Studies on the “static” function of muscles have allowed us to gain a better understanding of the pathology of the neuromuscular system that fulfils this function. Muscles that fulfil a static function are permanently contracted, and progressively become shorter. When this happens, the muscle becomes stiff and eventually retraction occurs. At the structural level, this is manifested by a reduction in the number of sarcomeres – the contractile units of muscle – along the length of the muscle.


Due to their static function, spinal muscles tend to shorten over time. The resulting stiffness can occur at different locations, which vary from person to person.

What are the consequences?

Muscle retraction leads to morphological deformities, an increase in intra-articular pressure, and changes in joints’ axes of rotation. As the static and dynamic functions of the muscular system are closely linked, changes in the static function will also affect the dynamic function. As such, when muscle retraction occurs, movement and range of motion are restricted and muscle power is lost.

Pain, inflammation, arthrosis, tendinitis, and muscle tears can also occur as a result of muscle retraction.


Lhe ultimate goal of GPR® is to lengthen muscles that have become retracted due to their static function.


Globality is fundamental in stretching!

When a retracted muscle is stretched, it will always try to relieve the tension and seek some way of compensating for it. As such, when correcting a joint, we place the muscle is a stretched position and obtain an effect on “upstream” and “downstream” joints.
This can be achieved because of the way our musculoskeletal system is organised, i.e., as a series of “neuromuscular coordination chains” in which muscle is only one component which transmits tension forces to upstream and downstream components.
To prevent tension from “leaking” and achieve an effective stretch, tension must be applied globally and progressively. When applying tension, globality can be achieved by correcting compensations as they appear.


The traction (tractive force) exerted on the stiff gastrocnemius muscle is transmitted to the hamstrings, which tilt the pelvis backward. The pelvis acts like a pulley, and the tension induces kyphosis in the lumbar region.
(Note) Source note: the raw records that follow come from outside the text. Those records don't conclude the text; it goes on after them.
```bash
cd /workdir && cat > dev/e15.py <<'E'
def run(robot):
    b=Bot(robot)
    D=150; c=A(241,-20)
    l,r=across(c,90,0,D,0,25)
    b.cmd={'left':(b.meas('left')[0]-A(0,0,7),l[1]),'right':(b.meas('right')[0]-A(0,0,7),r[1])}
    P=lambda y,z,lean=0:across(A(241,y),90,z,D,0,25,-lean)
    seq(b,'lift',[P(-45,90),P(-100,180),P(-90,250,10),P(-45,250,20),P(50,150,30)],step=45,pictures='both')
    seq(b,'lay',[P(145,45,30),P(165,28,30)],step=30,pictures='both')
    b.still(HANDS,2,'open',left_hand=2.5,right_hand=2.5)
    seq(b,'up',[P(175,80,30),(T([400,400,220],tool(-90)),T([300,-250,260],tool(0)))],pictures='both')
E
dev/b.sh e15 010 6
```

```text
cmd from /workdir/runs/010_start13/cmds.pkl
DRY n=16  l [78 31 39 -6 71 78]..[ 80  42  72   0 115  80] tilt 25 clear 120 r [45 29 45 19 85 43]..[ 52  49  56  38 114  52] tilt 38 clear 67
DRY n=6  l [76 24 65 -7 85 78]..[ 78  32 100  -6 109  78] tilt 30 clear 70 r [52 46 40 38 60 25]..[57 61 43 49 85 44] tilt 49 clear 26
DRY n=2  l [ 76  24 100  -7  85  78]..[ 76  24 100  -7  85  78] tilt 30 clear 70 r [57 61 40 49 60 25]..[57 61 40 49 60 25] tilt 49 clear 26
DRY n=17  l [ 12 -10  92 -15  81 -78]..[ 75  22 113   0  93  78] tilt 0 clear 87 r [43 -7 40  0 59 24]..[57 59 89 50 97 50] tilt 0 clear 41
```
n response to retracted muscle, or an injury or pain, the entire body reorganises itself to achieve a new state of balance so that it can continue to function. The body compensates and it is just as well! Otherwise, the slightest injury would cause our bodies to grind to a complete halt. Thus, to enable us to continue our activities, our body adapts, and does so without even warning us of the minor retractions that progressively occur as a result of micro-injuries, repeated movements, positions maintained over long periods of time, etc. Until the day we experience pain! When the pathological condition manifests itself, it is a sign that the body can no longer compensate sufficiently.
It is for this reason that the pathological condition is sometimes the delayed and indirect effect of a cause that the patient is unable to explain. In that case, it is essential to resist the temptation to treat the symptom in isolation but instead to view it in the context of the body as a whole and work backwards from the symptom to identify the cause. 

With the global approach advocated by the RPG® method the symptom is treated by correcting the muscle retractions that produced it and, in doing so, dealing with the cause.


There are schemas which describe the main neuromuscular ensembles. Formerly referred to as “muscular chains“, these are now more often referred to as “Integrated Neuromuscular Coordination Systems” (INCS, or SICoNeM in French). But each individual compensates differently, and has their own way of adapting to entrenched muscle retractions. Accordingly, when treating the pathological condition, it is essential to take its individual nature into account.

“Just as no two human beings are alike, so too are no two pathological conditions alike. What you need to treat is the patient, not the pathological condition.”

Philippe Souchard


a. Main posterior INCS (SICoNeM), which fulfils the static erect function.

b. Main anterior INCS (SICoNeM), which fulfils the static suspended function.